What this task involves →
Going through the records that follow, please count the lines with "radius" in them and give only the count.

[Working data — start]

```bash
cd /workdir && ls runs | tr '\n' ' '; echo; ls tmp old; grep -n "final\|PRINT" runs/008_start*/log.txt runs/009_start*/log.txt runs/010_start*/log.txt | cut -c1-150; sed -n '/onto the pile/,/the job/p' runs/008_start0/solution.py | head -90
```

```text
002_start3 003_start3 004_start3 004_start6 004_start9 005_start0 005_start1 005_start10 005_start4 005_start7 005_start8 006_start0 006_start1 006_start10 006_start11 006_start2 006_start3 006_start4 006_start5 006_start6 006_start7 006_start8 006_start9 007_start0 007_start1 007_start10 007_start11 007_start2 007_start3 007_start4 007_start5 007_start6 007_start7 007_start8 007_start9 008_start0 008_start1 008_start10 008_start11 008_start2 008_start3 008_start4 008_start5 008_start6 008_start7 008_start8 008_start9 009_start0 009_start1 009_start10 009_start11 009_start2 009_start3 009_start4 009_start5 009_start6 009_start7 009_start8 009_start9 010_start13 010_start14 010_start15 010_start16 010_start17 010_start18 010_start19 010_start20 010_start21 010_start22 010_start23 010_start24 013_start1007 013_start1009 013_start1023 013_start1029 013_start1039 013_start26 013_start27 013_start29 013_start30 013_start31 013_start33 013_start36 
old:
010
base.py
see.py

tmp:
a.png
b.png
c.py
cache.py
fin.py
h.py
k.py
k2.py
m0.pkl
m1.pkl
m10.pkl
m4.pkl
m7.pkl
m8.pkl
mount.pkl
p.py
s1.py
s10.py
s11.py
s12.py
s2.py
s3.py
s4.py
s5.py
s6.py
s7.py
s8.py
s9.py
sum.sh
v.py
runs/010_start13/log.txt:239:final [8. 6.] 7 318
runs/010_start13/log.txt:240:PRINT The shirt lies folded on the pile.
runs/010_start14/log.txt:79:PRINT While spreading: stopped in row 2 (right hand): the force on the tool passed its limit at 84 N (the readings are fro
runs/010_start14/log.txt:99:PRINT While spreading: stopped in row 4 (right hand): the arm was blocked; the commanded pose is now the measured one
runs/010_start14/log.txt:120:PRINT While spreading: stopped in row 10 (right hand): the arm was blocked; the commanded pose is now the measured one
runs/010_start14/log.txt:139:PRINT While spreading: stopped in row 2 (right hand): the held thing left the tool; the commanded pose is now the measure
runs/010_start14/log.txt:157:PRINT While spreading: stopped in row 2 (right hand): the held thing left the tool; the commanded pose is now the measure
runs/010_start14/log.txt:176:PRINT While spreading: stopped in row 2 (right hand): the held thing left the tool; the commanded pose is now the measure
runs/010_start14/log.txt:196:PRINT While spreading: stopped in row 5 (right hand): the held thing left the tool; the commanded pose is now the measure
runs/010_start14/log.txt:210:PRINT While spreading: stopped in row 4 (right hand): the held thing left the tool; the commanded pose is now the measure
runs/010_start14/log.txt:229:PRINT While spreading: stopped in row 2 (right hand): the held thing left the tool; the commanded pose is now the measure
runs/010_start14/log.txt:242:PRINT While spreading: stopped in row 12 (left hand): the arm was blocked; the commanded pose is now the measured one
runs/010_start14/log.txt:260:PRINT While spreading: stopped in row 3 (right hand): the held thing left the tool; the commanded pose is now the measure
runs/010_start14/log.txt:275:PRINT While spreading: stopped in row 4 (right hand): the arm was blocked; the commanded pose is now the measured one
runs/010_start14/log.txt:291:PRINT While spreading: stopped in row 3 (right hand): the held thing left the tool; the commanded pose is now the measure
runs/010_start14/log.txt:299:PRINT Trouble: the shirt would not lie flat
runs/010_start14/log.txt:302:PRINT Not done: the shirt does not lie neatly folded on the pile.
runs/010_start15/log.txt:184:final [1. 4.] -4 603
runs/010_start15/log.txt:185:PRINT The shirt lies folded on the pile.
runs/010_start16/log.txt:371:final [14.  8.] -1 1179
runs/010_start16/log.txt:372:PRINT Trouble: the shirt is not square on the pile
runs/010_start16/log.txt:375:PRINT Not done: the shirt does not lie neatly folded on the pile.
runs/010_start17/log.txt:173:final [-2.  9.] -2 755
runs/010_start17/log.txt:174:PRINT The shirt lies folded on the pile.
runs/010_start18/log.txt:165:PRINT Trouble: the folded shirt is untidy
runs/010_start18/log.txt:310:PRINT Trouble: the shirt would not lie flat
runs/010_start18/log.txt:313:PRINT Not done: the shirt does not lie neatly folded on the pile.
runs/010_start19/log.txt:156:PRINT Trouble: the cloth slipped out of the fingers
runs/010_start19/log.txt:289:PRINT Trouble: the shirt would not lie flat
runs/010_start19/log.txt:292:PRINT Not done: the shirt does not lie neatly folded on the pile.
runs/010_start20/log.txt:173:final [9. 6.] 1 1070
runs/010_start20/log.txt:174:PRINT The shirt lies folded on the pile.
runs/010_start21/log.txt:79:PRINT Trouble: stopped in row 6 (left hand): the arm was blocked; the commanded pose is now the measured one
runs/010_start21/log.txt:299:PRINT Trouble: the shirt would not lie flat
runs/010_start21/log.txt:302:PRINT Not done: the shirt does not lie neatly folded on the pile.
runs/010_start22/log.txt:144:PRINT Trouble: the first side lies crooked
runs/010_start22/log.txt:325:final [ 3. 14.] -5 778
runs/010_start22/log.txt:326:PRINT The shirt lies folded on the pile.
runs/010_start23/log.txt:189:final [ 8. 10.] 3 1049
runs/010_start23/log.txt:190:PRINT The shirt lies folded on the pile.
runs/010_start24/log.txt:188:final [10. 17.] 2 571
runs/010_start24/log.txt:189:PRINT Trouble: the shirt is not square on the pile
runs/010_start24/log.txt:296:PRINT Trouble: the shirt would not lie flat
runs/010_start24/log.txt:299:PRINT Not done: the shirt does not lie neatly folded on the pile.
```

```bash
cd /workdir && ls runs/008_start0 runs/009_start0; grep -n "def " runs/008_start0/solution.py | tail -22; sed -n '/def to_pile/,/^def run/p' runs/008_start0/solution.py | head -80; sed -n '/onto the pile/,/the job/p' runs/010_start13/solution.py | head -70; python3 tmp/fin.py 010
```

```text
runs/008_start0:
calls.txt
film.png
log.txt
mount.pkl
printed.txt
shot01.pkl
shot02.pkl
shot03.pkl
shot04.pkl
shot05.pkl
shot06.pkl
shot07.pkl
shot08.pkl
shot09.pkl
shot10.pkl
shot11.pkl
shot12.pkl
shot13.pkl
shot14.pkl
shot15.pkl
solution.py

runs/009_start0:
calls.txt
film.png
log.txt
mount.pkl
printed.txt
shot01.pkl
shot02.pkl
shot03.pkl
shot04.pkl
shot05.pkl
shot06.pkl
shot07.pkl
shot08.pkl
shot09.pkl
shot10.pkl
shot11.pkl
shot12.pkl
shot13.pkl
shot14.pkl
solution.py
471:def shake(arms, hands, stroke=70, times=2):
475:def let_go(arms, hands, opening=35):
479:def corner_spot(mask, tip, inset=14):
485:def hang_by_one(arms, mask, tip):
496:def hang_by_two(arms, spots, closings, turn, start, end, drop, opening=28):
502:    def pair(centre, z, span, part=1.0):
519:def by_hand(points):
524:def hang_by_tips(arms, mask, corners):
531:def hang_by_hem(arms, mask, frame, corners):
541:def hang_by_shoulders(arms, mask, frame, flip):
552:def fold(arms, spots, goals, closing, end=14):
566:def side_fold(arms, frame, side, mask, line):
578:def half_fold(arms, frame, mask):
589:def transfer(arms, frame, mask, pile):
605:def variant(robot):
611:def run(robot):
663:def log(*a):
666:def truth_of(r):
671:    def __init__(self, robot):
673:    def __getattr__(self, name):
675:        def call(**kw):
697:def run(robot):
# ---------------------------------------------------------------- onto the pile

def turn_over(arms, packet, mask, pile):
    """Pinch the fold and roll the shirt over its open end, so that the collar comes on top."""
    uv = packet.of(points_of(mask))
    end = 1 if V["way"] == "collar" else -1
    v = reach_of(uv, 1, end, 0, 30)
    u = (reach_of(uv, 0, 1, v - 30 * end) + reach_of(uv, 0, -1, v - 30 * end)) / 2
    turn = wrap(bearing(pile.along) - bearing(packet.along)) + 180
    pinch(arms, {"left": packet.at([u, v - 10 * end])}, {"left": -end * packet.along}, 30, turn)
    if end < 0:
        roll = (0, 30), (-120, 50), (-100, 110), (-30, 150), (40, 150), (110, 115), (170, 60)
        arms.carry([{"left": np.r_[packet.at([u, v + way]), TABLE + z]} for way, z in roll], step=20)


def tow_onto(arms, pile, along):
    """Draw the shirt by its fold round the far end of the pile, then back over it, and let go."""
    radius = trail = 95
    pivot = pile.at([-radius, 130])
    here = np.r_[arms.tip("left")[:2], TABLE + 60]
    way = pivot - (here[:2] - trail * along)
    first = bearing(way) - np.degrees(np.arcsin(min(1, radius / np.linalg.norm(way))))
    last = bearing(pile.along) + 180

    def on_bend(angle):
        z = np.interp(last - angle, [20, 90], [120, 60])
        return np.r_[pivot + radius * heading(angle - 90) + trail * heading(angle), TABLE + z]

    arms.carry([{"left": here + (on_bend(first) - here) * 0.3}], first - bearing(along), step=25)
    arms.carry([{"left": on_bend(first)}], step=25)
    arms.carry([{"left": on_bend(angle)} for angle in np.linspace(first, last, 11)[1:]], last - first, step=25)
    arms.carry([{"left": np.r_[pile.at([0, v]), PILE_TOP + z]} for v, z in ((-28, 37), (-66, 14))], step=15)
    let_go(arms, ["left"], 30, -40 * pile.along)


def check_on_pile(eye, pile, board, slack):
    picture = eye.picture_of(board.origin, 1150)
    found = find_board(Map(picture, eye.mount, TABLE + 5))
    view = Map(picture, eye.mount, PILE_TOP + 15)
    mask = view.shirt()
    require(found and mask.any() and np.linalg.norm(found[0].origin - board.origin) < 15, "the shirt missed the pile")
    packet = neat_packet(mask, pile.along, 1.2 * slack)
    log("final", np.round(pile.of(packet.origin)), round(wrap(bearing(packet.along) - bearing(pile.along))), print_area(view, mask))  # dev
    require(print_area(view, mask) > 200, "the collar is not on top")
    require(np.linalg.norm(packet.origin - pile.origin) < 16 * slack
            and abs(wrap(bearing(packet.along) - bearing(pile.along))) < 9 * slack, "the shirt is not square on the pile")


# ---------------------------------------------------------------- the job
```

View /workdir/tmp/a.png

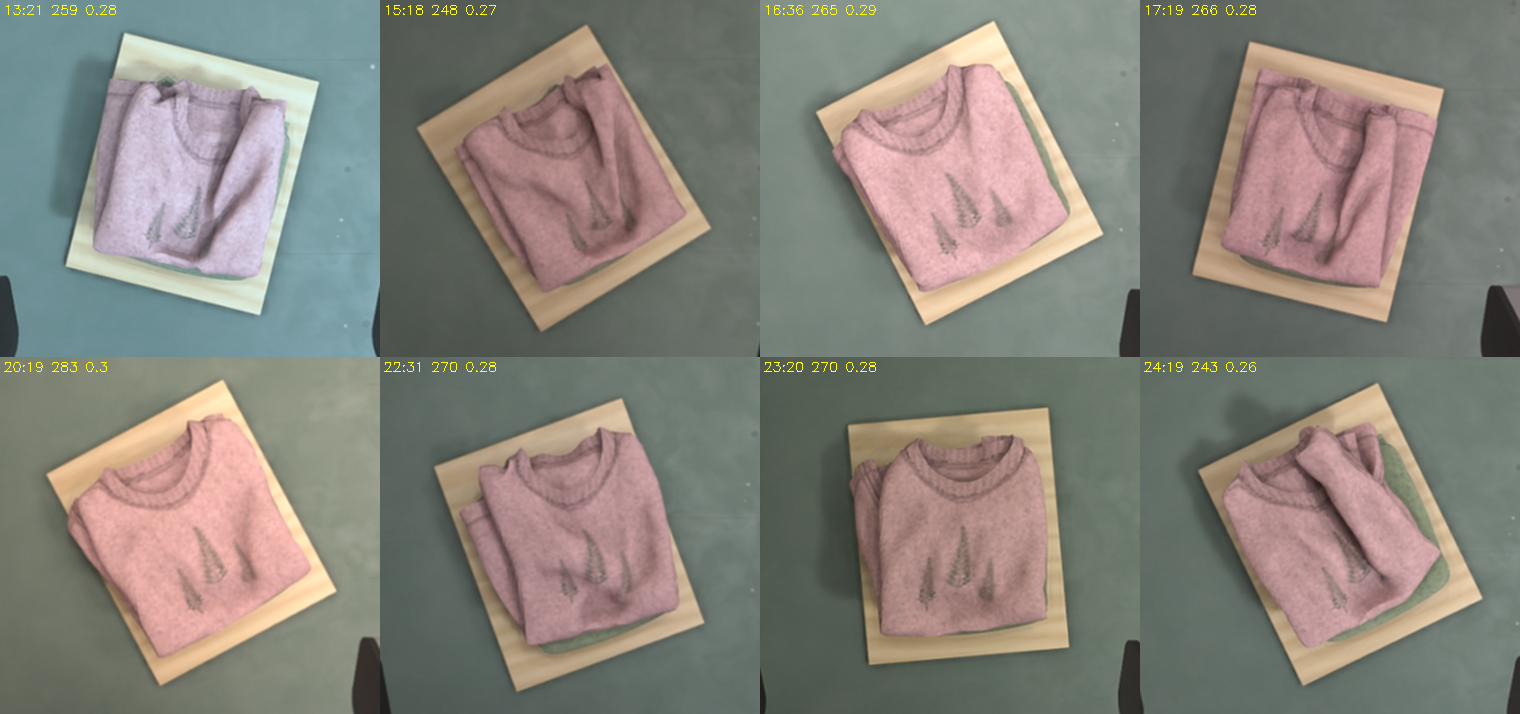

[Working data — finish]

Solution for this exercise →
4